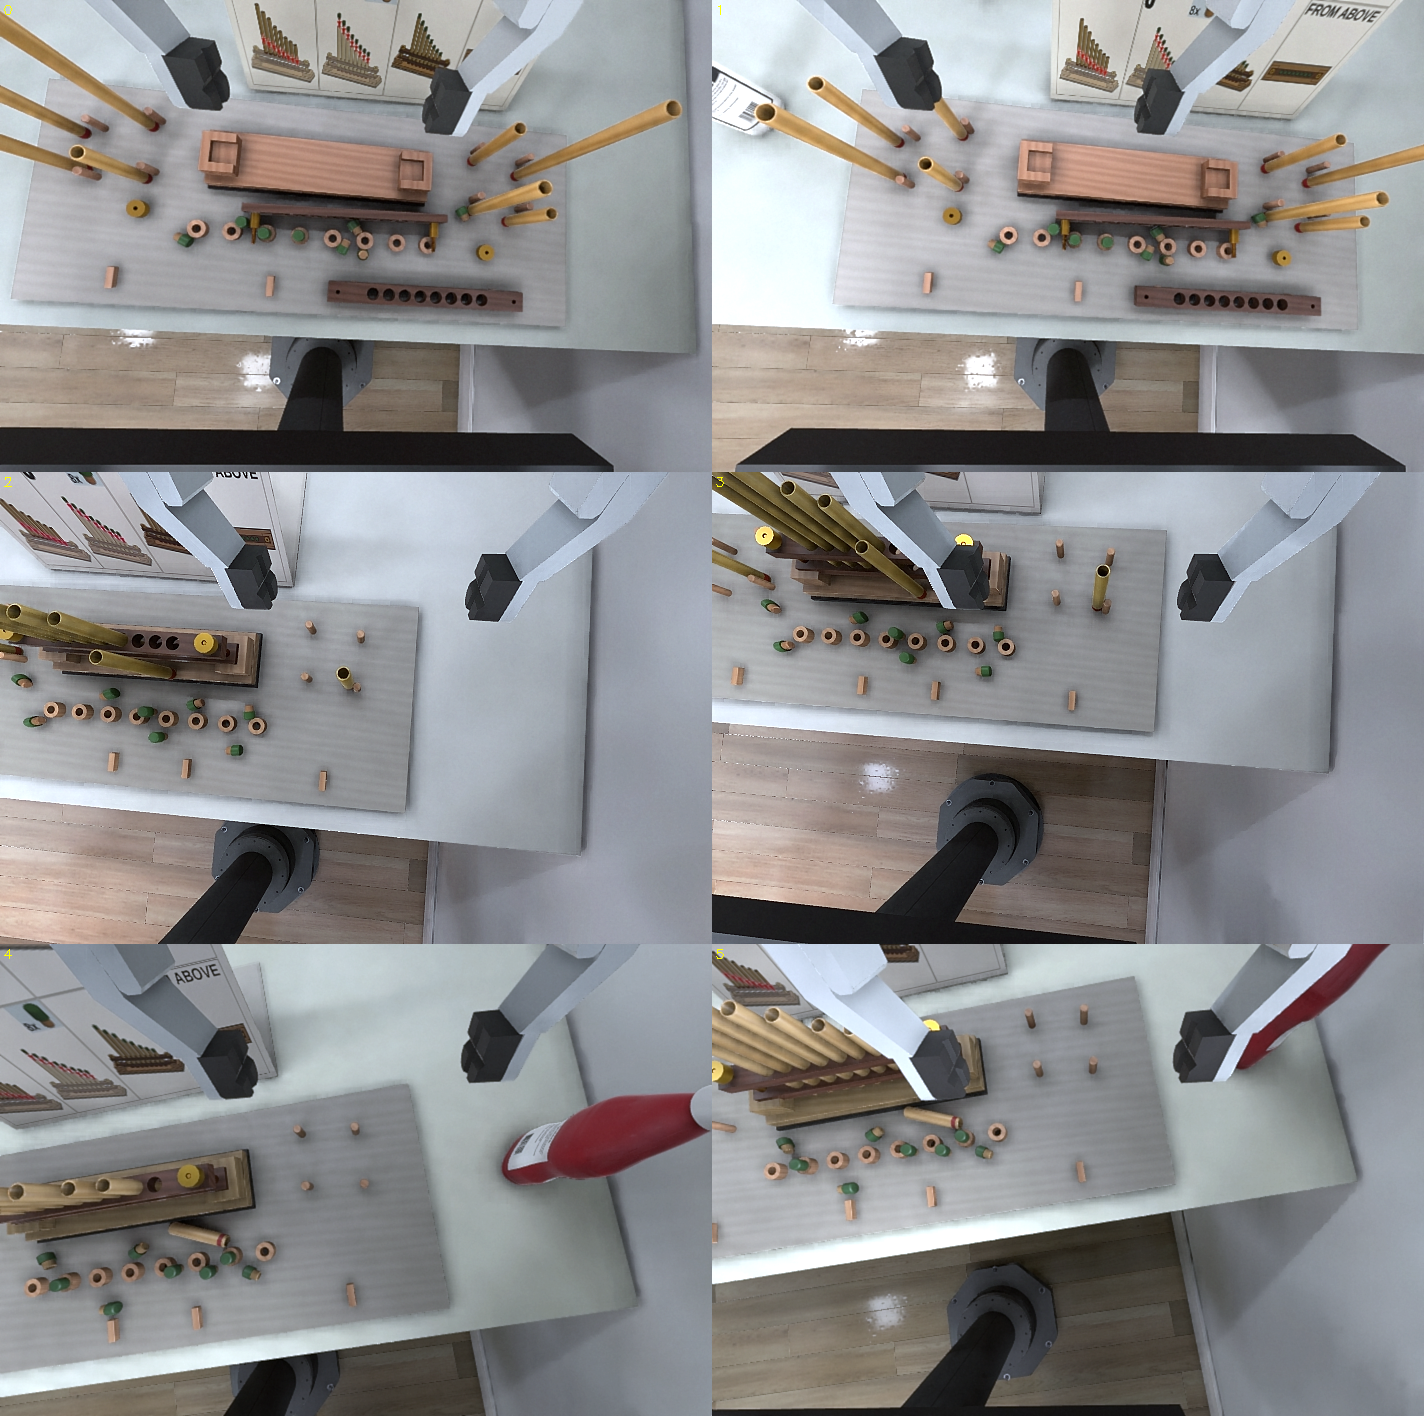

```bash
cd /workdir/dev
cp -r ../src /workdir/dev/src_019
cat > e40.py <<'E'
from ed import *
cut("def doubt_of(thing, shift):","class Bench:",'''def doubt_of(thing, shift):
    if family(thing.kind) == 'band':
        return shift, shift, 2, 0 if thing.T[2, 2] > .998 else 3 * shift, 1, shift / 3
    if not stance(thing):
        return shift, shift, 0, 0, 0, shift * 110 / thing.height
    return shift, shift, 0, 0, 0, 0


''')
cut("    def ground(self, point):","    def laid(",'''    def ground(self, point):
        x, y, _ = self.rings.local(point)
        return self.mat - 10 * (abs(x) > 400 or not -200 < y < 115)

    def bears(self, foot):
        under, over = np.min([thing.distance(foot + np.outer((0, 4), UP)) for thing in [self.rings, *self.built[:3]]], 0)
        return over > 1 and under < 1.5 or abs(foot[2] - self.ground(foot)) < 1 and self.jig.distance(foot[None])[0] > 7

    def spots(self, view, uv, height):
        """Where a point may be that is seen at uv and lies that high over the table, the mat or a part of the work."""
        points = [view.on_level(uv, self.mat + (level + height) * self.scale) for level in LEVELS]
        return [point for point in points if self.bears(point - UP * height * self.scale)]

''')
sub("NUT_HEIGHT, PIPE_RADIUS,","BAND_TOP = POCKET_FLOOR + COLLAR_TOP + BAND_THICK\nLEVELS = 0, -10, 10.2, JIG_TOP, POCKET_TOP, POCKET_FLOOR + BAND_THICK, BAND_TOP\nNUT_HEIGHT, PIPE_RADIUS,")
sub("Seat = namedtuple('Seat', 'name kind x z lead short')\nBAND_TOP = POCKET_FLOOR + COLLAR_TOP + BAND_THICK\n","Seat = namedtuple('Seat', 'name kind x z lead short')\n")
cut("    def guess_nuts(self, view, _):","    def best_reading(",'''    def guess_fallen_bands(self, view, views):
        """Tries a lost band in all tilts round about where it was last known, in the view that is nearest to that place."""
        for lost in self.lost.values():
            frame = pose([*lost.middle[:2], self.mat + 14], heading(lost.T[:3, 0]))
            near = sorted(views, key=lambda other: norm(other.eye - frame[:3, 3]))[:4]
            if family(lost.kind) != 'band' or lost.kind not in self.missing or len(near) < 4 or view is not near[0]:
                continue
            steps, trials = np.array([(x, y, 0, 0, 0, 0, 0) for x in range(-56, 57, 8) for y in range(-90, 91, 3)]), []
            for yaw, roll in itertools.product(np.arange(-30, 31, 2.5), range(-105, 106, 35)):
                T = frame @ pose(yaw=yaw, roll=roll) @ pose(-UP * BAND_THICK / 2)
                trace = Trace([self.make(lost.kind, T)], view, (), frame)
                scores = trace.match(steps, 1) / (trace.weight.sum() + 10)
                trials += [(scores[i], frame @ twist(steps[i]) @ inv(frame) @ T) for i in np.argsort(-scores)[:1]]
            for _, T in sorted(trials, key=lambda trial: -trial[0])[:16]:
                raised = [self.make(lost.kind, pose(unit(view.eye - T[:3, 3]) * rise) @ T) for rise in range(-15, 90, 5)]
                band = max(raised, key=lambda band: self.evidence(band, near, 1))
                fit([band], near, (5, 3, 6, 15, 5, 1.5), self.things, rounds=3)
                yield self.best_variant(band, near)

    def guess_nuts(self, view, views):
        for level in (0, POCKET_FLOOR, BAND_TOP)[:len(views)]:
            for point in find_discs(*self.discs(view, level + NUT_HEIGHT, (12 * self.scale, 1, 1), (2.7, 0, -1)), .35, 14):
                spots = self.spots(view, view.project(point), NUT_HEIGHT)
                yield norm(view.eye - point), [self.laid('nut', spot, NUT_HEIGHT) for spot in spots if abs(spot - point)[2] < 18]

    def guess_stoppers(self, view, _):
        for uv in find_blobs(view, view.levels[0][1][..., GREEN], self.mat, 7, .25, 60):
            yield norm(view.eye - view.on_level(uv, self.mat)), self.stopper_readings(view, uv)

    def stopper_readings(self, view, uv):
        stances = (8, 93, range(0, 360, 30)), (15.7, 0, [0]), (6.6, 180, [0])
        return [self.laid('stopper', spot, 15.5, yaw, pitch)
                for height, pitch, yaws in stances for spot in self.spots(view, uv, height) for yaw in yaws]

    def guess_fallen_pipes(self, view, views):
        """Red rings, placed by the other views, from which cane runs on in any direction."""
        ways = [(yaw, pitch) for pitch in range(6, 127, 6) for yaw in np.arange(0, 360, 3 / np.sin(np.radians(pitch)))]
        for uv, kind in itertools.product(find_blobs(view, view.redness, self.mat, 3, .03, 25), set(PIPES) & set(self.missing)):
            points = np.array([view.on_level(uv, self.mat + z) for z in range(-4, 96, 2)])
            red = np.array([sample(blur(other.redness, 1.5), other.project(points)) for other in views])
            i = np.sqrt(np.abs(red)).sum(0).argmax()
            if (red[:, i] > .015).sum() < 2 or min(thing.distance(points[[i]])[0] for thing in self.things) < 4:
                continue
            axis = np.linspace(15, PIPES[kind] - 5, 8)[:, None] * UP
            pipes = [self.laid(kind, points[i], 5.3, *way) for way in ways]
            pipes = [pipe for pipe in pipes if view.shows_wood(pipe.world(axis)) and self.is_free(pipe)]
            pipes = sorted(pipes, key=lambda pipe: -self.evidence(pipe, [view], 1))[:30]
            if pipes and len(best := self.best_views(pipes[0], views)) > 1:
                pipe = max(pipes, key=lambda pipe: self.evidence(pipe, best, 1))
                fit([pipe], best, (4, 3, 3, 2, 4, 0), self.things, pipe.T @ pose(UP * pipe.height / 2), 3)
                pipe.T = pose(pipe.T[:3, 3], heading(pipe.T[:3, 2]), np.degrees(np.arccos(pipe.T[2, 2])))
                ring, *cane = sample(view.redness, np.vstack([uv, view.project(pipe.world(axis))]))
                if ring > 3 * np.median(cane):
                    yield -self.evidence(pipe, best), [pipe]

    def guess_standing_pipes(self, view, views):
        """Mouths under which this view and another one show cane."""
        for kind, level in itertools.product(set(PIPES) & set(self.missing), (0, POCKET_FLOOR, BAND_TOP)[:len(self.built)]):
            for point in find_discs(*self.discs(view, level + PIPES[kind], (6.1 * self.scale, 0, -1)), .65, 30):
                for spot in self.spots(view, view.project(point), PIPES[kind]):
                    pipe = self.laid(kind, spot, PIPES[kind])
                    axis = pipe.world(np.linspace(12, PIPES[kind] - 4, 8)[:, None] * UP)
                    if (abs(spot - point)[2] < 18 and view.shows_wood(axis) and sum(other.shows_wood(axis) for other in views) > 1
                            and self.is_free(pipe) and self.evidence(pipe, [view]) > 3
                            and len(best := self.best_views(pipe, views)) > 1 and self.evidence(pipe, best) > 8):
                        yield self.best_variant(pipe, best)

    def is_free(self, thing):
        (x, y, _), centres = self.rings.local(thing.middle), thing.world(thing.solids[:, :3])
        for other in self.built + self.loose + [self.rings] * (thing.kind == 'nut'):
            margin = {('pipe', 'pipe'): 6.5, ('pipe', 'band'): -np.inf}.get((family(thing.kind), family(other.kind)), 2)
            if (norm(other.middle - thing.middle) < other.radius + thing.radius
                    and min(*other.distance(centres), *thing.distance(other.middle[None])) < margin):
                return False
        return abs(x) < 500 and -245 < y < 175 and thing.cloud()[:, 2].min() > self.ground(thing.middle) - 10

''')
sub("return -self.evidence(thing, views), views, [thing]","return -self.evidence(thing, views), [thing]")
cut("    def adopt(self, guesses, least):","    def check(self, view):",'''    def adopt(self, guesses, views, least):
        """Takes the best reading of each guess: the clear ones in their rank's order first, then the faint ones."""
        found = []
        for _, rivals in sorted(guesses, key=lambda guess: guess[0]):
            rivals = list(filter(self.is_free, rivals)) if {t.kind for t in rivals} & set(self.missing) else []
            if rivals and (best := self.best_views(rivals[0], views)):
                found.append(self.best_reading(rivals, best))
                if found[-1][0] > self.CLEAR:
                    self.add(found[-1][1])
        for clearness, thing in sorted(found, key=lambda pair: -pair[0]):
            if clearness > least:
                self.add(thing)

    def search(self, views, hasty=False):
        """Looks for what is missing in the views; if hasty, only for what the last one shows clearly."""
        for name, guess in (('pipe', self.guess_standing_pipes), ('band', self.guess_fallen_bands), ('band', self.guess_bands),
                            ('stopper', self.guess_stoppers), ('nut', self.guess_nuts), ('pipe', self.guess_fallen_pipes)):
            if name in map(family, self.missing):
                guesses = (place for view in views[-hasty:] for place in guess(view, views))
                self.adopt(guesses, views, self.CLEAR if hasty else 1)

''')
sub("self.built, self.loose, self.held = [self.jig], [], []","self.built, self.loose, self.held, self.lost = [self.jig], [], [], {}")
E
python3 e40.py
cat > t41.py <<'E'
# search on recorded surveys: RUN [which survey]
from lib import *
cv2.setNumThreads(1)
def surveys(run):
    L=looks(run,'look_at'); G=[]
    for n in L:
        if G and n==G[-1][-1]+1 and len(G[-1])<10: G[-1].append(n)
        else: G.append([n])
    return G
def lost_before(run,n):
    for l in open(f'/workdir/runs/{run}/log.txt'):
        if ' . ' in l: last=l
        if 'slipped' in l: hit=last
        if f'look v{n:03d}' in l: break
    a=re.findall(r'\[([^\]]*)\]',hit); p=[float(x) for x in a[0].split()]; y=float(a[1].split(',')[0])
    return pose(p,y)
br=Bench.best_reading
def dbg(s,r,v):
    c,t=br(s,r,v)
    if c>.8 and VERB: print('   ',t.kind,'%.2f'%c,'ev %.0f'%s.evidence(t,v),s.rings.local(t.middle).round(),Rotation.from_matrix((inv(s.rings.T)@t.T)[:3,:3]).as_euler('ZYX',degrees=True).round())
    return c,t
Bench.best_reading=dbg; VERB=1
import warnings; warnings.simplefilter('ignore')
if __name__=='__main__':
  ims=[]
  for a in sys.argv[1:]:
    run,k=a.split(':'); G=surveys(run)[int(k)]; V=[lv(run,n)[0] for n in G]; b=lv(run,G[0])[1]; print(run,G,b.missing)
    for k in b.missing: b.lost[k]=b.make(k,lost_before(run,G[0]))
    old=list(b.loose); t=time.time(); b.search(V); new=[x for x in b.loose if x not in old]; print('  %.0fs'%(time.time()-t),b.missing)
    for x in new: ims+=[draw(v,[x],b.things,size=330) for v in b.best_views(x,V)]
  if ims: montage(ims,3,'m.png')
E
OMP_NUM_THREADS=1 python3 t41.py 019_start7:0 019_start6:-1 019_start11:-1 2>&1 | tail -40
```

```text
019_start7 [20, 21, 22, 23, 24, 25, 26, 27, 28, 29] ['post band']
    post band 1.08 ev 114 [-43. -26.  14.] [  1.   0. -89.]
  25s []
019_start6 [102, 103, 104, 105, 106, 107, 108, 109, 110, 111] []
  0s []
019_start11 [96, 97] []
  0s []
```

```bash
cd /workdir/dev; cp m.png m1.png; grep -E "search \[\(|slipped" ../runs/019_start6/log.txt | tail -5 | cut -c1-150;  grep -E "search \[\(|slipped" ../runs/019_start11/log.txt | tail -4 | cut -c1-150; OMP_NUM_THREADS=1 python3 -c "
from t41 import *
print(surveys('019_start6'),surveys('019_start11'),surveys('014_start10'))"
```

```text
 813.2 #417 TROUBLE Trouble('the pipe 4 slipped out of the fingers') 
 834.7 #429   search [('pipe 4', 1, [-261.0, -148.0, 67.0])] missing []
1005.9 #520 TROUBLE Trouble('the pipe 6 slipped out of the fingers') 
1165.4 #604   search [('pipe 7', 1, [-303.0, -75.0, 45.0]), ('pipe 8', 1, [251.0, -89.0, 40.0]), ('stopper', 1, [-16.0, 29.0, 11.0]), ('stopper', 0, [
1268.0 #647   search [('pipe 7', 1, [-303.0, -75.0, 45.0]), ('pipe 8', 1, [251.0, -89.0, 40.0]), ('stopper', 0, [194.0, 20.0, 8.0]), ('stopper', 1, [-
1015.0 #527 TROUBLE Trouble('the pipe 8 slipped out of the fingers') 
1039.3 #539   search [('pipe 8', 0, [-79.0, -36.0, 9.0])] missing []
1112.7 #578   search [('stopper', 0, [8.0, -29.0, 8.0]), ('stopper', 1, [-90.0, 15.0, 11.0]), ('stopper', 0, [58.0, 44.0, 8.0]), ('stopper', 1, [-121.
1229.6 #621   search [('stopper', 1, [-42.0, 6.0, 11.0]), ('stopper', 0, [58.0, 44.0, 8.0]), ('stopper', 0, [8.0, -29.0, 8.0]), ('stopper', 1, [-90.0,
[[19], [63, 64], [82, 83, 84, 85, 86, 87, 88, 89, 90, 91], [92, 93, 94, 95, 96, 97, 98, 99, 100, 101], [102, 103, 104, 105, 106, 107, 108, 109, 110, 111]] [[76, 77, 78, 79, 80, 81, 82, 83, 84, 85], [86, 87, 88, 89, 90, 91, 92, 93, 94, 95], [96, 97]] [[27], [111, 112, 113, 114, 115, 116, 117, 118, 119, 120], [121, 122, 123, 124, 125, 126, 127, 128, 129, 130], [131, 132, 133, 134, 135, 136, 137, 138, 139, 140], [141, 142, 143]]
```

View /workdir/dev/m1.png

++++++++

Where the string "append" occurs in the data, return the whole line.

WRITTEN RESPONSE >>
                found.append(self.best_reading(rivals, best))
        if G and n==G[-1][-1]+1 and len(G[-1])<10: G[-1].append(n)
        else: G.append([n])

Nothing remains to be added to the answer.